When you’ve been out of practice for a while, it takes a minute or two to get your bearings.  This is true for anything you do – foreign language, baking bread, legal research.  I’ve been out of the practice for a while so everything seems a bit new and sparkly to me.  It reminds me of the excitement of being a new law grad and getting to try a case for the first time, looking at the case from all sides, figuring out the issues and then deciding how to attack.  (NB:  I tried my first case as a 2L, so I’m imagining how OTHER new grads felt) There are some things I have no doubt about still.  I don’t need to look up basic evidentiary rules and I’ve got the hearsay exceptions down pat (unless they made up some new ones or took some away).  I feel fairly secure in my knowledge of appellate procedure and still have a firm grasp of our constitutional protections.  But the other day I went to a legal search engine and my fingers hovered over my keys – what words would I need to use to search?  I had to think for a minute.  Not a painfully long minute, but a minute nonetheless (a minute I clearly didn’t charge my client).  I used to be the master of the search terms, why has my brain shut down like this?

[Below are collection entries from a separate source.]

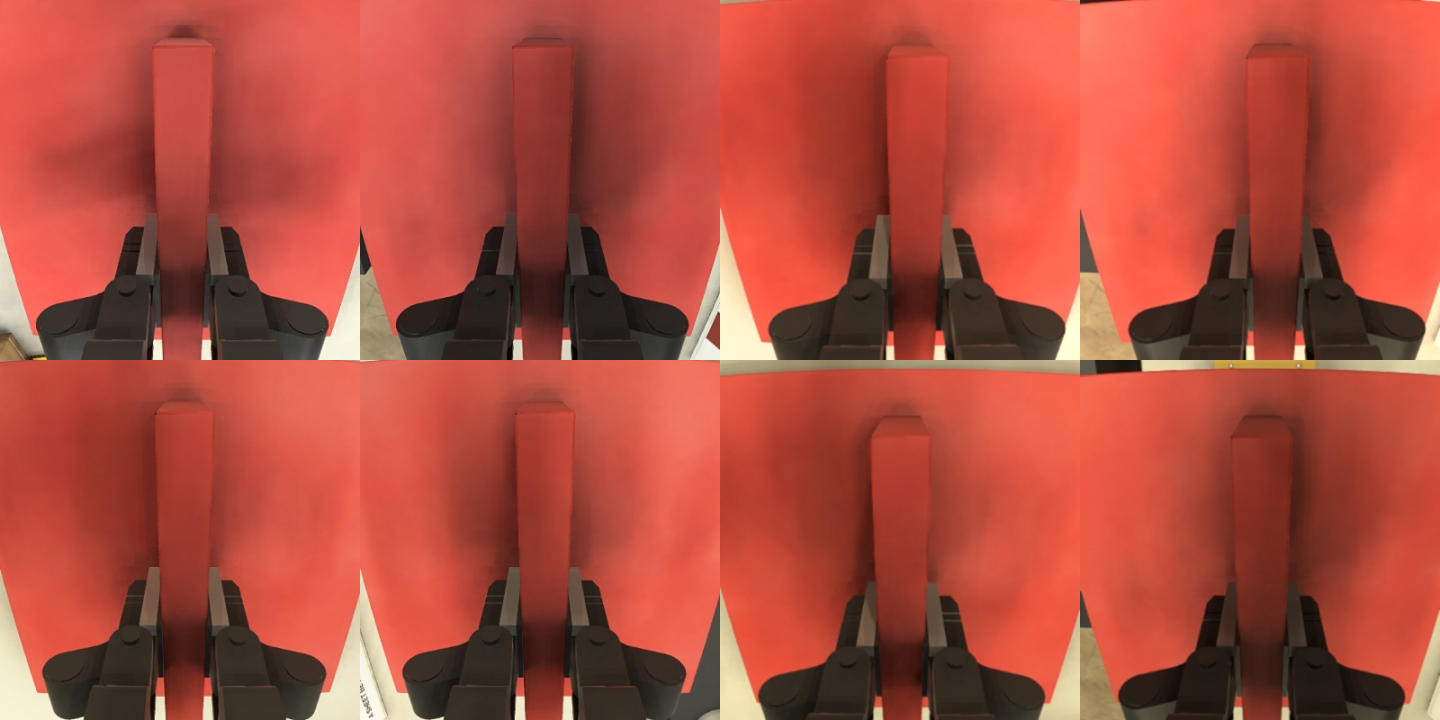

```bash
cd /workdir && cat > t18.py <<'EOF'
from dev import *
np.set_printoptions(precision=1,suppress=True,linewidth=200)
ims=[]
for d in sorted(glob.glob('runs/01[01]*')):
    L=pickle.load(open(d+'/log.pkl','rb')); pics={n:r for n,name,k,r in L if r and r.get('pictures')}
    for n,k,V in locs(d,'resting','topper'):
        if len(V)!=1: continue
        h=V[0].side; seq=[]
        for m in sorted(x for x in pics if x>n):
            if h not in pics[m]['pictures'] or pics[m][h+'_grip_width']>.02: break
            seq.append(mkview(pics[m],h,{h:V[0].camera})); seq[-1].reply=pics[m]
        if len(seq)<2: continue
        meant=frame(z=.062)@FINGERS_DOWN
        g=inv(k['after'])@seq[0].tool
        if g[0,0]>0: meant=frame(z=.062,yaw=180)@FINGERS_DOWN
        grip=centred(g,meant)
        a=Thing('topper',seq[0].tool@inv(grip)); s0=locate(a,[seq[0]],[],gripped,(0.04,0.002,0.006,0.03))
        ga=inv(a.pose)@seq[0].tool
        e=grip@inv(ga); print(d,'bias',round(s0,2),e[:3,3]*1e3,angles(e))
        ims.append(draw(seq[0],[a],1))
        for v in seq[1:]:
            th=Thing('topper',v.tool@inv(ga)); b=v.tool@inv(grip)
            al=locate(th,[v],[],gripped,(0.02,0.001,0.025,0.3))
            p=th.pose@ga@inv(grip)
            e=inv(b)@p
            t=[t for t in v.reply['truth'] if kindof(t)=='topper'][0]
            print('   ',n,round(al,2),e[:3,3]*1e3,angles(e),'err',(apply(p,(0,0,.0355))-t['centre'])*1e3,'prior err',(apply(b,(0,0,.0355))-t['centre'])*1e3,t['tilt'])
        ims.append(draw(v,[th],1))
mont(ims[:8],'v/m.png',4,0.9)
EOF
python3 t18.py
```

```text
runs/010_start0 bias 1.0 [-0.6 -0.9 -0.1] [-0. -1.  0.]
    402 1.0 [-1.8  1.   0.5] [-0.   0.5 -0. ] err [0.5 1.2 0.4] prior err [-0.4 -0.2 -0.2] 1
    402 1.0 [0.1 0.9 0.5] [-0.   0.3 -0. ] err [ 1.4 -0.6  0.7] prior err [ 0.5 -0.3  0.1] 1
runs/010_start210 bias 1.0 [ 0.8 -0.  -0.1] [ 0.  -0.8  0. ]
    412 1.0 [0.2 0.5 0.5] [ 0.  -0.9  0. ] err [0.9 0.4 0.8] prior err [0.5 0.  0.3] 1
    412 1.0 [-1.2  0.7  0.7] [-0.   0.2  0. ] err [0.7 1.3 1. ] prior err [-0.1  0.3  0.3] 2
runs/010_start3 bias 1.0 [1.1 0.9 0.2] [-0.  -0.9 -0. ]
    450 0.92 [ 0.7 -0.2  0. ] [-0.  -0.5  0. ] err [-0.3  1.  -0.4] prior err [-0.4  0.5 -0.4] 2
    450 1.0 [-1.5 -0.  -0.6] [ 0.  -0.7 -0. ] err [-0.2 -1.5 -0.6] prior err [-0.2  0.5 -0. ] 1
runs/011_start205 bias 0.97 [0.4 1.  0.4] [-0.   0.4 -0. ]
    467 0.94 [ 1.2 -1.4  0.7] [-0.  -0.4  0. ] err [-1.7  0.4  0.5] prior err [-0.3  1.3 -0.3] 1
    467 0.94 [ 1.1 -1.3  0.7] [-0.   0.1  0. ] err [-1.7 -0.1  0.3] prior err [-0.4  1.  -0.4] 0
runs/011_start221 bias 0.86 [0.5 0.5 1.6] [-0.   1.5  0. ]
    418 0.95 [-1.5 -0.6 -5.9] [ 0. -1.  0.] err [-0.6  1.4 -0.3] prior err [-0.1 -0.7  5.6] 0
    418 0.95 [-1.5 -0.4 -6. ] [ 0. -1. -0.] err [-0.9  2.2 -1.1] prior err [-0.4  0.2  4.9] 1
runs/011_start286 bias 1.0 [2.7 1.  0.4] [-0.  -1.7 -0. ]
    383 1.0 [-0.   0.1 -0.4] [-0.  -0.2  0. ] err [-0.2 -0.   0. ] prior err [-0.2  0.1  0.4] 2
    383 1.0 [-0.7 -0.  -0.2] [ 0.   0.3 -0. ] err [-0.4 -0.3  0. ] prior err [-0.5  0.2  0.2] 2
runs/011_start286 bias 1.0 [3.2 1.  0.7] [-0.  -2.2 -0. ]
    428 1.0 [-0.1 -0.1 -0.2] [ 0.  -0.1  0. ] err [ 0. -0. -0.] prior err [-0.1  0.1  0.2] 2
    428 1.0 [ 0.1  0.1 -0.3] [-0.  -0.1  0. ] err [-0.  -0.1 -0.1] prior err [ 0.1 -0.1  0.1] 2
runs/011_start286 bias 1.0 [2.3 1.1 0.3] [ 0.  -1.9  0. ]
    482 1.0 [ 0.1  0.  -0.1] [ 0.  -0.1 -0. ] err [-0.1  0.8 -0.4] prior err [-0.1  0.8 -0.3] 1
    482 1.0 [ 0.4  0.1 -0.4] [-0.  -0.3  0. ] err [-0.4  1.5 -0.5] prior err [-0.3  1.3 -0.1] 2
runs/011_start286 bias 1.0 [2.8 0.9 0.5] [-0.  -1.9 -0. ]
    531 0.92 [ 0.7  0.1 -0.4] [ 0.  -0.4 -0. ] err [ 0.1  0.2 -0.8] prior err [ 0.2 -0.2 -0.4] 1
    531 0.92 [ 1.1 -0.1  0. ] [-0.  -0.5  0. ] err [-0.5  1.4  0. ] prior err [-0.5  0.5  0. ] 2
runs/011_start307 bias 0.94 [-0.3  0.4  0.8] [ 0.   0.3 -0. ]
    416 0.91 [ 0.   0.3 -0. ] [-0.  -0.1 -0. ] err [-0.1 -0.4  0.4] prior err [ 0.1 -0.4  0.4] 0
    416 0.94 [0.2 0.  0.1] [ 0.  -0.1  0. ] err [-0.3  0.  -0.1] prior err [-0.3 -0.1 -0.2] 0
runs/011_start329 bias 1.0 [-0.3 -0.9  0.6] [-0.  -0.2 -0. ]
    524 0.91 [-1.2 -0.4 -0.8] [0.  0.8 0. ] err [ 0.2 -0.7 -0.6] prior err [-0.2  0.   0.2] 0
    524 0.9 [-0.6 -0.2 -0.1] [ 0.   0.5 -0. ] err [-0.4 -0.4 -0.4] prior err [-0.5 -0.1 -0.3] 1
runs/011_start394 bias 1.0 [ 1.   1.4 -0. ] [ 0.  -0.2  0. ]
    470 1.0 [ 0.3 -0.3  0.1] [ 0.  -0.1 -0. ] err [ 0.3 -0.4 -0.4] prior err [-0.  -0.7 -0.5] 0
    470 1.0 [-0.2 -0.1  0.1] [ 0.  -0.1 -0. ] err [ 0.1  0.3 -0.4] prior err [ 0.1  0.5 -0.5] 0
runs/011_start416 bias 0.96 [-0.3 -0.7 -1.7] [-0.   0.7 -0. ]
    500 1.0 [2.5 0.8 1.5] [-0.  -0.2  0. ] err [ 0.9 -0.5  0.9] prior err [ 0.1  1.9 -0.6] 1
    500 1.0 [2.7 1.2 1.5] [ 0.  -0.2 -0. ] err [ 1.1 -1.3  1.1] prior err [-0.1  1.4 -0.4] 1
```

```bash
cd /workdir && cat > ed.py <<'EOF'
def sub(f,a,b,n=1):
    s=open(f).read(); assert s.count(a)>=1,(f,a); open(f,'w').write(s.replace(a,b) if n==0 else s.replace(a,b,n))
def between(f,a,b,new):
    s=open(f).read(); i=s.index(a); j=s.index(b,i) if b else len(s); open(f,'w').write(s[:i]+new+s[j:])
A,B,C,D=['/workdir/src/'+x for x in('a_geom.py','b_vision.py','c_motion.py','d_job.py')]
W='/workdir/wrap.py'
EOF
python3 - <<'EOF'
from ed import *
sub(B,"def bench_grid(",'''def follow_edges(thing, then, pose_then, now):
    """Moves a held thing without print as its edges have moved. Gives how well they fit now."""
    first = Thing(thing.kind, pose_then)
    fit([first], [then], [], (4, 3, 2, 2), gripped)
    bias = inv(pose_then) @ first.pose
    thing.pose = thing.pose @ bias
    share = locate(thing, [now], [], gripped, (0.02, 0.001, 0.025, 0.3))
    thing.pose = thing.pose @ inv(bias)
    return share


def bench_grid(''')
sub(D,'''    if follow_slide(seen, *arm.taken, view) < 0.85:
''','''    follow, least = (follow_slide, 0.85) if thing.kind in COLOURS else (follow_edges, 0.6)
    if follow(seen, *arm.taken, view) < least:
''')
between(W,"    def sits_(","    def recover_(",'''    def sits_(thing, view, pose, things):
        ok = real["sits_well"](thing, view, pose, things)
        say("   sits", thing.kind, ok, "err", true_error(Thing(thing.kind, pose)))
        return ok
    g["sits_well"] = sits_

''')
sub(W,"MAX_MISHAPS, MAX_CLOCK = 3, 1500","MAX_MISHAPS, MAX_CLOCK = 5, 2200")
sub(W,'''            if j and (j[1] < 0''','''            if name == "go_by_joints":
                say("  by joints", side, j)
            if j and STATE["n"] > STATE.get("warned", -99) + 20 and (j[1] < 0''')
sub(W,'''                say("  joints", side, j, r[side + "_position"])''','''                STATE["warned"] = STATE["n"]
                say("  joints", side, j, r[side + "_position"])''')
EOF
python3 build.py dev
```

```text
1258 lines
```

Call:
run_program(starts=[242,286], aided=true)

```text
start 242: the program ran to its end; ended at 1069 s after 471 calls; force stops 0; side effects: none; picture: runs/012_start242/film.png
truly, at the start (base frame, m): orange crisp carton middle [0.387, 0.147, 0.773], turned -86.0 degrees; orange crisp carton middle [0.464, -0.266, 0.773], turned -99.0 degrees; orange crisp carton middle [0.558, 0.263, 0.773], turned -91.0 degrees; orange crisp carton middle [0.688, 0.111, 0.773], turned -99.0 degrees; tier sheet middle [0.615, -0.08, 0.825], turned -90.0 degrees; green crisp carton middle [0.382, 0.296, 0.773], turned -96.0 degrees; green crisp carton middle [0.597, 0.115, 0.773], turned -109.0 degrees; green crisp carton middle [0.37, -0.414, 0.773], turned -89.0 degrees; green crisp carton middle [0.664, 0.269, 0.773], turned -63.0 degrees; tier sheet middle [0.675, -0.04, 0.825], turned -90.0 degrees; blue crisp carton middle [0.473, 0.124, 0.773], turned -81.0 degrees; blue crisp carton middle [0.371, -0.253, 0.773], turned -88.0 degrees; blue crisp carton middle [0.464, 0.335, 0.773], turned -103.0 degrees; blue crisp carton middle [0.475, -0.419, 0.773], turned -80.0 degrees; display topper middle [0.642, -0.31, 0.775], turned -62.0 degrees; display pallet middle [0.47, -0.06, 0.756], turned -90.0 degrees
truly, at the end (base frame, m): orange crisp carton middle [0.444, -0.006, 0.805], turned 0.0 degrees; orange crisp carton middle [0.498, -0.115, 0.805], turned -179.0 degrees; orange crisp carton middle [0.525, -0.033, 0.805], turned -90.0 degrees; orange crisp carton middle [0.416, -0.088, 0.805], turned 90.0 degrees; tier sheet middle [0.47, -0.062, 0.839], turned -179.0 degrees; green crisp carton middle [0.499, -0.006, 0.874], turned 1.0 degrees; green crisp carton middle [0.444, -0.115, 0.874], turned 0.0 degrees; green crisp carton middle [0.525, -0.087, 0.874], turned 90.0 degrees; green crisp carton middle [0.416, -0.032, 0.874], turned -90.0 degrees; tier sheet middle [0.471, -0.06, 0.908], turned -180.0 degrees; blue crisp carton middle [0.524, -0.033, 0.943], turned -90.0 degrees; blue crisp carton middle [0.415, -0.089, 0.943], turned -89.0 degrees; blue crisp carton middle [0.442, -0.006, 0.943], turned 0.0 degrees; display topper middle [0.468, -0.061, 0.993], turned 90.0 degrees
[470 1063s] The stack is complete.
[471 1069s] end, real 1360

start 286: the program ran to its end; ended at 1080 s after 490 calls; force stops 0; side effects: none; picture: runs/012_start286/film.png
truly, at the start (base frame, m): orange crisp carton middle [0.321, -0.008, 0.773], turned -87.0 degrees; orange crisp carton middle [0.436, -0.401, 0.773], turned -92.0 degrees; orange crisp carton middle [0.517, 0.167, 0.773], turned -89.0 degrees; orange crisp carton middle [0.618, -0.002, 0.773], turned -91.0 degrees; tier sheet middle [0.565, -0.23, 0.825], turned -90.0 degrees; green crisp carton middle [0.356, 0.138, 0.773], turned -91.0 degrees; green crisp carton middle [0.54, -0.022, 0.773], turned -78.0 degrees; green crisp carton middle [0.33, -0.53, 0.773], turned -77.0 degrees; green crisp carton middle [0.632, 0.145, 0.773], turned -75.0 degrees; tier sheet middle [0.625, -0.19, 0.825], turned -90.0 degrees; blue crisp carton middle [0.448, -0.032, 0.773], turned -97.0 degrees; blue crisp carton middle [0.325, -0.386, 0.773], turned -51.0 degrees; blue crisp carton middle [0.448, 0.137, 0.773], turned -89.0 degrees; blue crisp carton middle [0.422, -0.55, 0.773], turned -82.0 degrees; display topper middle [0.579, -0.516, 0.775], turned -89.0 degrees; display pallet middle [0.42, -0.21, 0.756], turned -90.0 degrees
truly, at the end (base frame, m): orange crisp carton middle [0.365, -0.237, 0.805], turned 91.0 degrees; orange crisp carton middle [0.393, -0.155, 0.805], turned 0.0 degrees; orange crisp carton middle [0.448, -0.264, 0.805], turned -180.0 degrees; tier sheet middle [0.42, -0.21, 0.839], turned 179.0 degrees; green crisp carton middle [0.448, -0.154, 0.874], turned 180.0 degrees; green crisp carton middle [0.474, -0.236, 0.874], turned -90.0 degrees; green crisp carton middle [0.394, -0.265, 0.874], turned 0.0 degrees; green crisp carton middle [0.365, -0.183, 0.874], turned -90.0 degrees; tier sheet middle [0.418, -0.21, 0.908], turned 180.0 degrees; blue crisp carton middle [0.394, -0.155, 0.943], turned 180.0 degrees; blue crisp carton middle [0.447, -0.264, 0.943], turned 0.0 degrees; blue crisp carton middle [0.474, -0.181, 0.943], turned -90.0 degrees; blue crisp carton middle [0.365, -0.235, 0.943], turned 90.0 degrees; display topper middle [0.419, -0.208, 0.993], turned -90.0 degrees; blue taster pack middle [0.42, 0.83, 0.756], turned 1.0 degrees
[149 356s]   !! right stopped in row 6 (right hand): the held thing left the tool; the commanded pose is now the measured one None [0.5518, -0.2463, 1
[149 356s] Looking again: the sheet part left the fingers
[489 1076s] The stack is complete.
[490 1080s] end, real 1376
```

Alas, it hadn’t.  It just needed a little prodding, a little grease on the gears.  Once I started typing, it came back to me in one fell swoop. I was awash in legal search terms, switching between natural language and boolean like I was born to it. (No height over here, but some serious legal research skillz.  Yeah, with a ‘z’.)

While I was at it, I looked up some of the basics to make sure they hadn’t changed while I was in hibernate mode.  Yes, criminal defendants are still entitled to counsel, we still have some fourth and fifth amendment protections, there is a new chief judge at the Court of Appeals in New York, and the immigration laws have gotten crappier.  All in all, it seems that while the method by which we practice law has gotten much more technologically advanced with such things as “cloud computing” and “electronic signatures” and “the Fujistu Scan Snap s1500“, the practice of THE LAW is still the same.  Boolean searches and all.